Violent protests feared. Seething spreading elsewhere — because the Pope dared suggest Islam is violent. None of those protesting seem to have realized that the best way to refute the Pope’s statement that religious violence is unjustified would be to eschew religious violence.
From AP:
ISTANBUL, Turkey – Pakistan’s legislature unanimously condemned Pope Benedict XVI. Lebanon’s top Shiite cleric demanded an apology. And in Turkey, the ruling party likened the pontiff to Hitler and Mussolini and accused him of reviving the mentality of the Crusades.
Ralph Peters will no doubt be along presently to call the pontiff a right-wing bigot with genocidal longings.
Across the Islamic world Friday, Benedict’s remarks on Islam and jihad in a speech in Germany unleashed a torrent of rage that many fear could burst into violent protests like those that followed publication of caricatures of the Prophet Muhammad….
Salih Kapusuz, deputy leader of Turkish Prime Minister Recep Tayyip Erdogan’s Islamic-rooted party, said Benedict’s remarks were either “the result of pitiful ignorance” about Islam and its prophet or, worse, a deliberate distortion.
“He has a dark mentality that comes from the darkness of the Middle Ages. He is a poor thing that has not benefited from the spirit of reform in the Christian world,” Kapusuz told Turkish state media. “It looks like an effort to revive the mentality of the Crusades.”
“Benedict, the author of such unfortunate and insolent remarks, is going down in history for his words,” Kapusuz added. “He is going down in history in the same category as leaders such as Hitler and Mussolini.”
Even Turkey’s staunchly pro-secular opposition party demanded the pope apologize before his visit. Another party led a demonstration outside Ankara’s largest mosque, and a group of about 50 people placed a black wreath outside the Vatican’s diplomatic mission.
Egyptian Foreign Minister Ahmed Aboul Gheit said the pope should explain and “tell us what exactly did he mean. … It can’t just be left like that.”
Vatican spokesman Federico Lombardi has tried to defuse anger, saying the pope did not intend to offend Muslim sensibilities and insisting Benedict respects Islam. In Pakistan, the Vatican envoy voiced regret at “the hurt caused to Muslims.”
But Muslim leaders said outreach efforts by papal emissaries were not enough.
“We do not accept the apology through Vatican channels … and ask him (Benedict) to offer a personal apology “” not through his officials,” Grand Ayatollah Mohammed Hussein Fadlallah, Lebanon’s most senior Shiite cleric, told worshippers in Beirut….
In Cairo, some 100 demonstrators stood outside the al-Azhar mosque chanting: “Oh Crusaders, oh cowards! Down with the pope!“…
In Britain, the head of the Muslim Council, a body representing 400 Muslim groups, said the emperor’s views quoted by the pope were bigoted.

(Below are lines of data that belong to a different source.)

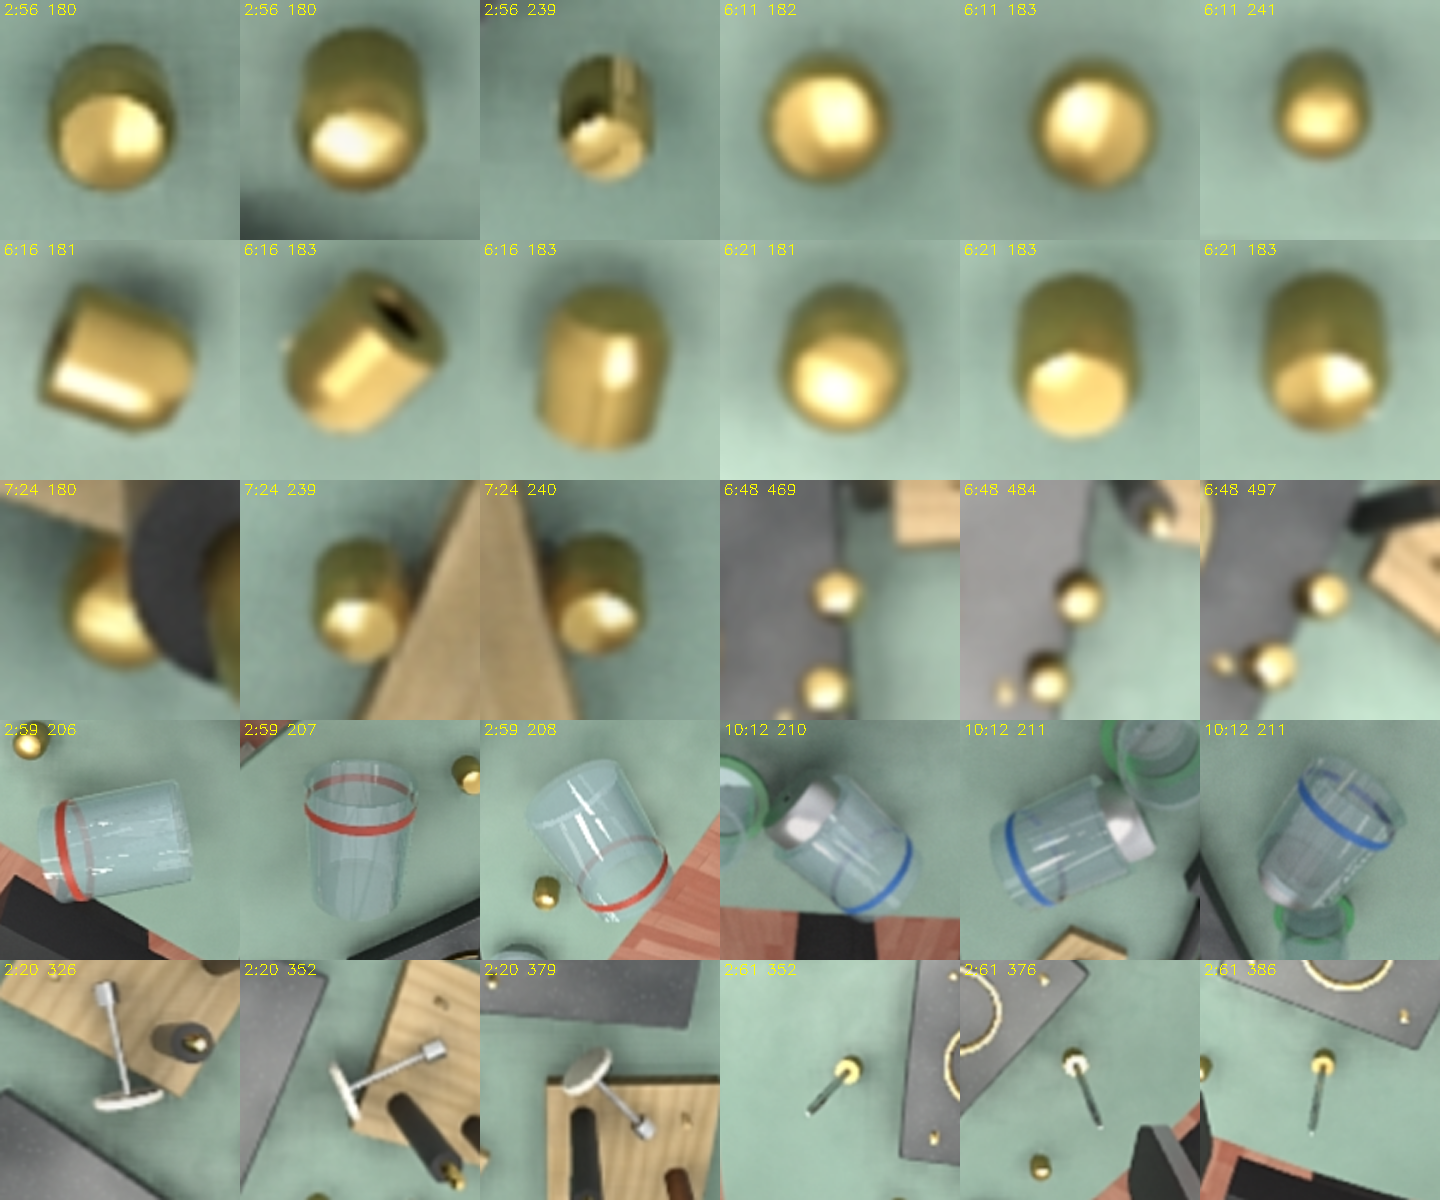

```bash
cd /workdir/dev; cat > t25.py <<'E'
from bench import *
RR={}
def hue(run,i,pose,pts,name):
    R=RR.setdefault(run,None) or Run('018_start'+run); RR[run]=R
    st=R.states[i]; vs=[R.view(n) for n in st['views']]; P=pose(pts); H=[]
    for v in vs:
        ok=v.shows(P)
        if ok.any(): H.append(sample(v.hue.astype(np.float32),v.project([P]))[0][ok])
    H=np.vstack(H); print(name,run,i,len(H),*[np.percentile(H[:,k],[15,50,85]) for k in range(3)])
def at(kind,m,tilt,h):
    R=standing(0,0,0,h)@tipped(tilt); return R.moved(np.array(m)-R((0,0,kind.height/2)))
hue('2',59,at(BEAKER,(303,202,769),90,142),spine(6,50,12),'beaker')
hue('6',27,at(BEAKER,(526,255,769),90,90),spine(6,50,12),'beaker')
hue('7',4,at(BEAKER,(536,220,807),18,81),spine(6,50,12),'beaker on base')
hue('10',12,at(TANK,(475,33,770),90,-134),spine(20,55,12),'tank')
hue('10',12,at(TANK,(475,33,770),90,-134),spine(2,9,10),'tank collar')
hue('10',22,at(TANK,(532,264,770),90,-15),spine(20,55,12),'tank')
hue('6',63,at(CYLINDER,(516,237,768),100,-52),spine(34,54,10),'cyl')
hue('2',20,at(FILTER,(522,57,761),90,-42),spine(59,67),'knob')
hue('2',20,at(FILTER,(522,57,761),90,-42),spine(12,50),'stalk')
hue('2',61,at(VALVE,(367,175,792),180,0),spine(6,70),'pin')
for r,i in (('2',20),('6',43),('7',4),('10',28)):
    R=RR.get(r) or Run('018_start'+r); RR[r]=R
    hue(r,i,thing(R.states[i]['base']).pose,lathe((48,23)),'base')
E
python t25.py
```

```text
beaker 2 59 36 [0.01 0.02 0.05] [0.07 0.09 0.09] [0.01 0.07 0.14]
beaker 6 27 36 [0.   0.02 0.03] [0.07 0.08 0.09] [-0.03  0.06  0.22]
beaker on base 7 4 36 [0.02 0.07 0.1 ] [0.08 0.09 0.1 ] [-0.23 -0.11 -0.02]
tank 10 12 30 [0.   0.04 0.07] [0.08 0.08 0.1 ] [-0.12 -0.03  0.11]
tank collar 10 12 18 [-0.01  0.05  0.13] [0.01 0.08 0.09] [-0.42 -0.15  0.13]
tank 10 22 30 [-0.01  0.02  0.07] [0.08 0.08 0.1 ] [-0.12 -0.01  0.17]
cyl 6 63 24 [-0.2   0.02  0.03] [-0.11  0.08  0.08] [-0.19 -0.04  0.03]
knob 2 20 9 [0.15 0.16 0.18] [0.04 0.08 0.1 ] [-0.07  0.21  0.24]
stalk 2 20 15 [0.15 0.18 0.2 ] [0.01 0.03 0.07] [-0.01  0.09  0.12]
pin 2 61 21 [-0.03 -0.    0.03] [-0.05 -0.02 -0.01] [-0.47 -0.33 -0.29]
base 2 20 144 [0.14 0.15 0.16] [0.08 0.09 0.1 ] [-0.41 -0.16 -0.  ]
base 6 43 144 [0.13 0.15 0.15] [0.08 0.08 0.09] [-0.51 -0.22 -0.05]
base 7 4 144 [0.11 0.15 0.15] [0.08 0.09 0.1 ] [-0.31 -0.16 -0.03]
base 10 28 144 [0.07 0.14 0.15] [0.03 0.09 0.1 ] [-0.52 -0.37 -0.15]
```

“One would expect a religious leader such as the pope to act and speak with responsibility and repudiate the Byzantine emperor’s views in the interests of truth and harmonious relations between the followers of Islam and Catholicism,” said Muhammad Abdul Bari, the council’s secretary-general.
Many Muslims accused Benedict of seeking to promote Judeo-Christian dominance over Islam….
Few in Turkey, especially, failed to pick up on Benedict’s reference to Istanbul as Constantinople “” the city’s name more than 500 years ago “” before it was conquered by Muslim Ottoman Turks.
Actually it remained Constantinople, although under the Turkish yoke, until the early 20th century.
German Chancellor Angela Merkel defended the German-born pope, saying his message had been misunderstood.
“It is an invitation to dialogue between religions and the pope has explicitly urged this dialogue, which I also endorse and see as urgently necessary,” she said Friday. “What Benedict XVI makes clear is a decisive and uncompromising rejection of any use of violence in the name of religion.”
In the United States, a Muslim group, the Council for American-Islamic Relations, asked for a meeting with a Vatican representative and urged more efforts at improving understanding between Muslims and Catholics.
“The proper response to the pope’s inaccurate and divisive remarks is for Muslims and Catholics worldwide to increase dialogue and outreach efforts aimed at building better relations between Christianity and Islam,” the group said.
Great. Memo to Ibrahim Hooper of CAIR: I’m a Catholic, and I volunteer for this dialogue.